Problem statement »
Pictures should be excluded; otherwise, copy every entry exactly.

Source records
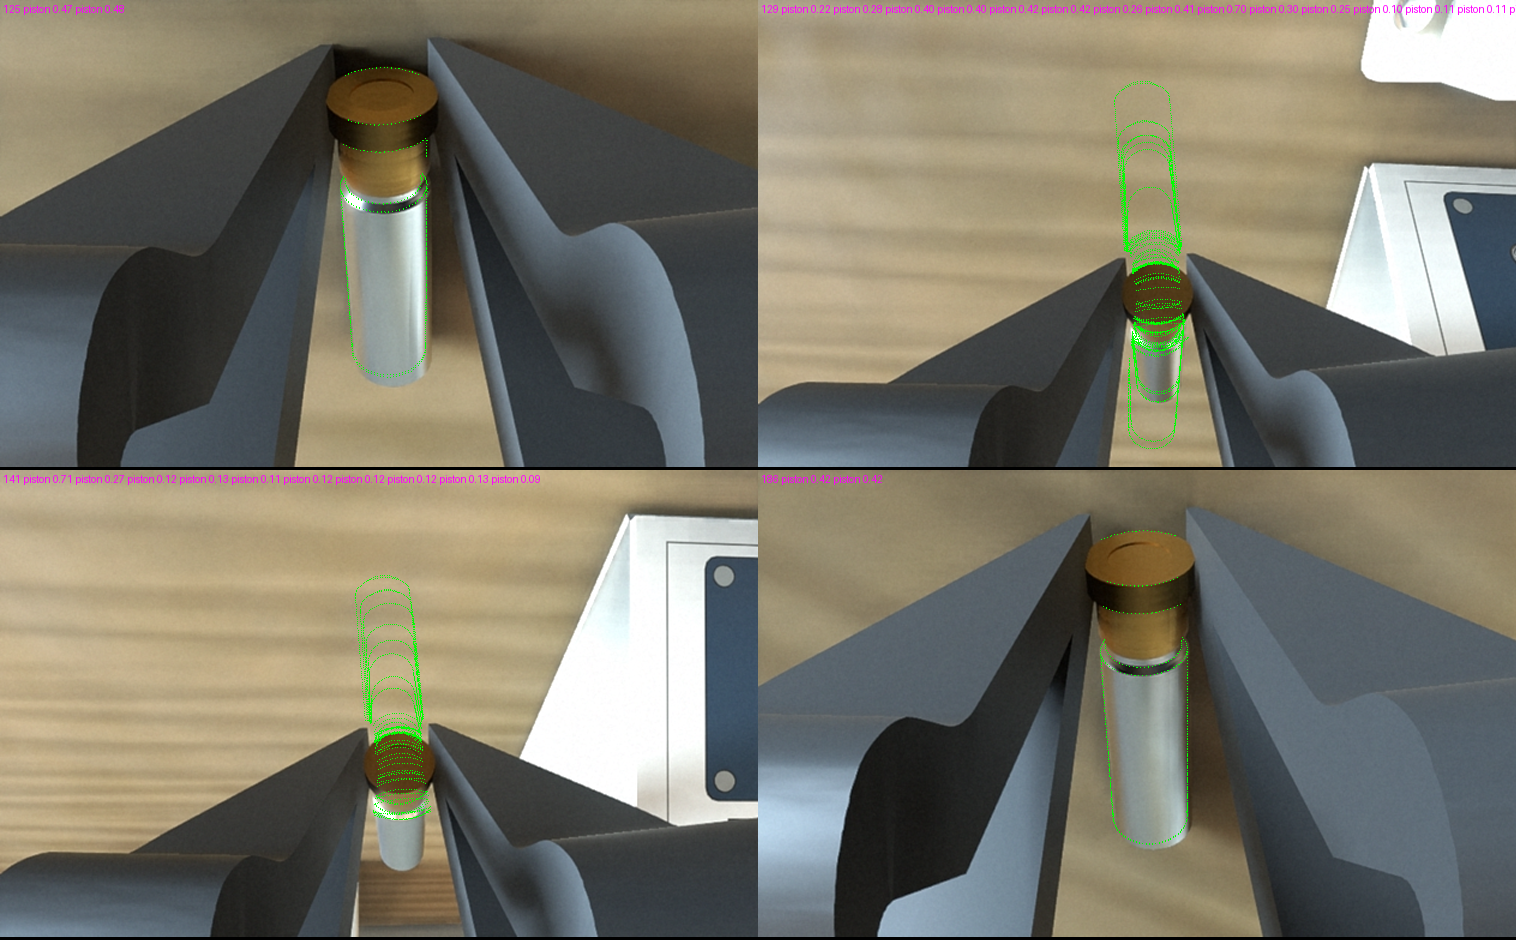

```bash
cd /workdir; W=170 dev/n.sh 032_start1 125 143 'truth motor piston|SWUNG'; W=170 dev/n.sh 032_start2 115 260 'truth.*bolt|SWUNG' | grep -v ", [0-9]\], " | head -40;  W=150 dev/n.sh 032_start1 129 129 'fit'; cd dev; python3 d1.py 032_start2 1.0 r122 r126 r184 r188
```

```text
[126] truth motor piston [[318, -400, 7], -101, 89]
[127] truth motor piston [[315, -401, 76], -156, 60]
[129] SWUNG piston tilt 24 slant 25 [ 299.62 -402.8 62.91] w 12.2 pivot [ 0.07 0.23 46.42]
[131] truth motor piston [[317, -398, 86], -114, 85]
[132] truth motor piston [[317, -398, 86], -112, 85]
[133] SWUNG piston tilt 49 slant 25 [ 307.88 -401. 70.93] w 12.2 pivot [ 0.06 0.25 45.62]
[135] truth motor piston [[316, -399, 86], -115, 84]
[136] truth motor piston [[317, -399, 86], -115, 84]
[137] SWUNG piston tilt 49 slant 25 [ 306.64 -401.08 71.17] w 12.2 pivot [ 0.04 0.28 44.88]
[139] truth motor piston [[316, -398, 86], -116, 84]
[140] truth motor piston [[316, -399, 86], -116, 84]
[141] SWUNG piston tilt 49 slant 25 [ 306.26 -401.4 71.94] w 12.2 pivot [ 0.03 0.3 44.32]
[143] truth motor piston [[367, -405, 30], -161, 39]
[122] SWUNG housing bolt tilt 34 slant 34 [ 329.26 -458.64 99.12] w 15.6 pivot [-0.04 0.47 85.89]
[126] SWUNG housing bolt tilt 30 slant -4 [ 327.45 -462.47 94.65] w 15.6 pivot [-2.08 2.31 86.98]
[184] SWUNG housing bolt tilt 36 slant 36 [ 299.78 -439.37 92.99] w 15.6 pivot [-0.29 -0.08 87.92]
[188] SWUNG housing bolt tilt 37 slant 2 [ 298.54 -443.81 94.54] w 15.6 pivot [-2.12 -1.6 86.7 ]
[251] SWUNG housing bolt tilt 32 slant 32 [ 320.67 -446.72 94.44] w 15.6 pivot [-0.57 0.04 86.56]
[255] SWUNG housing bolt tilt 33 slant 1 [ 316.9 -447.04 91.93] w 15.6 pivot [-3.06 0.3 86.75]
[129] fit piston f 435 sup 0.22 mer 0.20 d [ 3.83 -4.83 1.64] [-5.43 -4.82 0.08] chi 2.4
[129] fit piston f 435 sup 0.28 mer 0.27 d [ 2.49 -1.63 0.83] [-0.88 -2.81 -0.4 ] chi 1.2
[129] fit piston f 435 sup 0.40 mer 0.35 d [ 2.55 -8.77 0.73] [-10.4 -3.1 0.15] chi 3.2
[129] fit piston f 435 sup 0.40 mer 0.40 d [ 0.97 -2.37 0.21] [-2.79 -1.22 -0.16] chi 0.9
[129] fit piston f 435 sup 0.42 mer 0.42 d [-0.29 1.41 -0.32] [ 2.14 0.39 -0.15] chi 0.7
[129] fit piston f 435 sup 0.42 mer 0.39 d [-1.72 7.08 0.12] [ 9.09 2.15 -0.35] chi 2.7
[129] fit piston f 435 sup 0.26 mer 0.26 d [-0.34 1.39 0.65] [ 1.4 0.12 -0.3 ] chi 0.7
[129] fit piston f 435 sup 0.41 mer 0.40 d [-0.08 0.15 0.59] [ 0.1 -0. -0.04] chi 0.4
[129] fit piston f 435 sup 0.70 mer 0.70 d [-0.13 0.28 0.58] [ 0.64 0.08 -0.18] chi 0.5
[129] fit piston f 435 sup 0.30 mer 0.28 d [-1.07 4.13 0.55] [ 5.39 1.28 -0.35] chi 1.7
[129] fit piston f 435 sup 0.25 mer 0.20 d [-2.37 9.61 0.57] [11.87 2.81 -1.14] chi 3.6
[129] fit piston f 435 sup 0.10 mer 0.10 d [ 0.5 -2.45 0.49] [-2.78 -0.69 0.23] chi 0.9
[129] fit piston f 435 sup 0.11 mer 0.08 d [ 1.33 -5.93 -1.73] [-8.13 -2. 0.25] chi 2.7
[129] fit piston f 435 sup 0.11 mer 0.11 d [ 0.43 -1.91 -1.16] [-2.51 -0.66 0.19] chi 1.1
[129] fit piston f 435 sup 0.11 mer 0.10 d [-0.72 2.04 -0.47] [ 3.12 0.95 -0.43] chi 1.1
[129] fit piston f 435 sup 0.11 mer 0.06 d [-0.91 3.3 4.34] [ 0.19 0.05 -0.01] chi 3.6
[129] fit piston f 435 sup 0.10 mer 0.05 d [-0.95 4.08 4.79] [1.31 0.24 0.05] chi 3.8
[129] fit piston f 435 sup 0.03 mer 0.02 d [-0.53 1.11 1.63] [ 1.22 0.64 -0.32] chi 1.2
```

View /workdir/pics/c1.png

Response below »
```bash
cd /workdir; W=170 dev/n.sh 032_start1 125 143 'truth motor piston|SWUNG'; W=170 dev/n.sh 032_start2 115 260 'truth.*bolt|SWUNG' | grep -v ", [0-9]\], " | head -40;  W=150 dev/n.sh 032_start1 129 129 'fit'; cd dev; python3 d1.py 032_start2 1.0 r122 r126 r184 r188
```

```text
[126] truth motor piston [[318, -400, 7], -101, 89]
[127] truth motor piston [[315, -401, 76], -156, 60]
[129] SWUNG piston tilt 24 slant 25 [ 299.62 -402.8 62.91] w 12.2 pivot [ 0.07 0.23 46.42]
[131] truth motor piston [[317, -398, 86], -114, 85]
[132] truth motor piston [[317, -398, 86], -112, 85]
[133] SWUNG piston tilt 49 slant 25 [ 307.88 -401. 70.93] w 12.2 pivot [ 0.06 0.25 45.62]
[135] truth motor piston [[316, -399, 86], -115, 84]
[136] truth motor piston [[317, -399, 86], -115, 84]
[137] SWUNG piston tilt 49 slant 25 [ 306.64 -401.08 71.17] w 12.2 pivot [ 0.04 0.28 44.88]
[139] truth motor piston [[316, -398, 86], -116, 84]
[140] truth motor piston [[316, -399, 86], -116, 84]
[141] SWUNG piston tilt 49 slant 25 [ 306.26 -401.4 71.94] w 12.2 pivot [ 0.03 0.3 44.32]
[143] truth motor piston [[367, -405, 30], -161, 39]
[122] SWUNG housing bolt tilt 34 slant 34 [ 329.26 -458.64 99.12] w 15.6 pivot [-0.04 0.47 85.89]
[126] SWUNG housing bolt tilt 30 slant -4 [ 327.45 -462.47 94.65] w 15.6 pivot [-2.08 2.31 86.98]
[184] SWUNG housing bolt tilt 36 slant 36 [ 299.78 -439.37 92.99] w 15.6 pivot [-0.29 -0.08 87.92]
[188] SWUNG housing bolt tilt 37 slant 2 [ 298.54 -443.81 94.54] w 15.6 pivot [-2.12 -1.6 86.7 ]
[251] SWUNG housing bolt tilt 32 slant 32 [ 320.67 -446.72 94.44] w 15.6 pivot [-0.57 0.04 86.56]
[255] SWUNG housing bolt tilt 33 slant 1 [ 316.9 -447.04 91.93] w 15.6 pivot [-3.06 0.3 86.75]
[129] fit piston f 435 sup 0.22 mer 0.20 d [ 3.83 -4.83 1.64] [-5.43 -4.82 0.08] chi 2.4
[129] fit piston f 435 sup 0.28 mer 0.27 d [ 2.49 -1.63 0.83] [-0.88 -2.81 -0.4 ] chi 1.2
[129] fit piston f 435 sup 0.40 mer 0.35 d [ 2.55 -8.77 0.73] [-10.4 -3.1 0.15] chi 3.2
[129] fit piston f 435 sup 0.40 mer 0.40 d [ 0.97 -2.37 0.21] [-2.79 -1.22 -0.16] chi 0.9
[129] fit piston f 435 sup 0.42 mer 0.42 d [-0.29 1.41 -0.32] [ 2.14 0.39 -0.15] chi 0.7
[129] fit piston f 435 sup 0.42 mer 0.39 d [-1.72 7.08 0.12] [ 9.09 2.15 -0.35] chi 2.7
[129] fit piston f 435 sup 0.26 mer 0.26 d [-0.34 1.39 0.65] [ 1.4 0.12 -0.3 ] chi 0.7
[129] fit piston f 435 sup 0.41 mer 0.40 d [-0.08 0.15 0.59] [ 0.1 -0. -0.04] chi 0.4
[129] fit piston f 435 sup 0.70 mer 0.70 d [-0.13 0.28 0.58] [ 0.64 0.08 -0.18] chi 0.5
[129] fit piston f 435 sup 0.30 mer 0.28 d [-1.07 4.13 0.55] [ 5.39 1.28 -0.35] chi 1.7
[129] fit piston f 435 sup 0.25 mer 0.20 d [-2.37 9.61 0.57] [11.87 2.81 -1.14] chi 3.6
[129] fit piston f 435 sup 0.10 mer 0.10 d [ 0.5 -2.45 0.49] [-2.78 -0.69 0.23] chi 0.9
[129] fit piston f 435 sup 0.11 mer 0.08 d [ 1.33 -5.93 -1.73] [-8.13 -2. 0.25] chi 2.7
[129] fit piston f 435 sup 0.11 mer 0.11 d [ 0.43 -1.91 -1.16] [-2.51 -0.66 0.19] chi 1.1
[129] fit piston f 435 sup 0.11 mer 0.10 d [-0.72 2.04 -0.47] [ 3.12 0.95 -0.43] chi 1.1
[129] fit piston f 435 sup 0.11 mer 0.06 d [-0.91 3.3 4.34] [ 0.19 0.05 -0.01] chi 3.6
[129] fit piston f 435 sup 0.10 mer 0.05 d [-0.95 4.08 4.79] [1.31 0.24 0.05] chi 3.8
[129] fit piston f 435 sup 0.03 mer 0.02 d [-0.53 1.11 1.63] [ 1.22 0.64 -0.32] chi 1.2
```

View /workdir/pics/c1.png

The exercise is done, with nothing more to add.